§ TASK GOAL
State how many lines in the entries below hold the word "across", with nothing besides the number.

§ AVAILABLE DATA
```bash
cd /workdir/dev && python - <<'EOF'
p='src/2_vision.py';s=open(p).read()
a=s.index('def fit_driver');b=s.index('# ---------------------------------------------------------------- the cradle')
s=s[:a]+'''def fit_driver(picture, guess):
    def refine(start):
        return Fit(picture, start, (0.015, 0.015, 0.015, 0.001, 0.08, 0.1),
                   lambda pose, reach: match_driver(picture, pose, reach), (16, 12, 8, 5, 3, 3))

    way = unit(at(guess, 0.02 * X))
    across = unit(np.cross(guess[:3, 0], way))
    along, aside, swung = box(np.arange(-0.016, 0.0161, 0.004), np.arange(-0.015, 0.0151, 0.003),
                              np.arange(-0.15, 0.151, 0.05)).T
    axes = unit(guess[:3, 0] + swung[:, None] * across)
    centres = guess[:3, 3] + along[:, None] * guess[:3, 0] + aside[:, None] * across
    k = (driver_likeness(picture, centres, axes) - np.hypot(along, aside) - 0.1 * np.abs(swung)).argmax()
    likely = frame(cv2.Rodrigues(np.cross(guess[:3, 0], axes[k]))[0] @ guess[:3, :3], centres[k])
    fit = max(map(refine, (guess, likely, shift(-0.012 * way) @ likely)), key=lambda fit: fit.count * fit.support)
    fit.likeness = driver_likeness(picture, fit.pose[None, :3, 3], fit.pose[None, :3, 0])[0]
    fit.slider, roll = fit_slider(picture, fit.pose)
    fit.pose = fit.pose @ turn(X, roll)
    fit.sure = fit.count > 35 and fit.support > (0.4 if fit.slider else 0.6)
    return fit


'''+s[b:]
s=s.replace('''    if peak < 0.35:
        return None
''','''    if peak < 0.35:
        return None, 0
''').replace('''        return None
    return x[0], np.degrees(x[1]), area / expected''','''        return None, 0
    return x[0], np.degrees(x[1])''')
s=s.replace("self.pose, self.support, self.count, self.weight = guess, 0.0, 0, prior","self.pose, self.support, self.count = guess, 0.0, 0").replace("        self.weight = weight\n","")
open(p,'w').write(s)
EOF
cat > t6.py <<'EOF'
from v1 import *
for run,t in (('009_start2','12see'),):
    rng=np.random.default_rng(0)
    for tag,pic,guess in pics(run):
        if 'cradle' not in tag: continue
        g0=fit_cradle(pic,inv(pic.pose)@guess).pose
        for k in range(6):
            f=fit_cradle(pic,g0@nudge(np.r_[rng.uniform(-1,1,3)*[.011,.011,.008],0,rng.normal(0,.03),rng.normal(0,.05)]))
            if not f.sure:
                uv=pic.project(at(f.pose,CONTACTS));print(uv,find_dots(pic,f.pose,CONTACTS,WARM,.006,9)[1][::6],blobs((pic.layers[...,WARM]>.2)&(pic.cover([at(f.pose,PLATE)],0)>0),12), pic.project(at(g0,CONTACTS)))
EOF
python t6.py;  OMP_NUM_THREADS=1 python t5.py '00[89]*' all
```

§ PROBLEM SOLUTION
3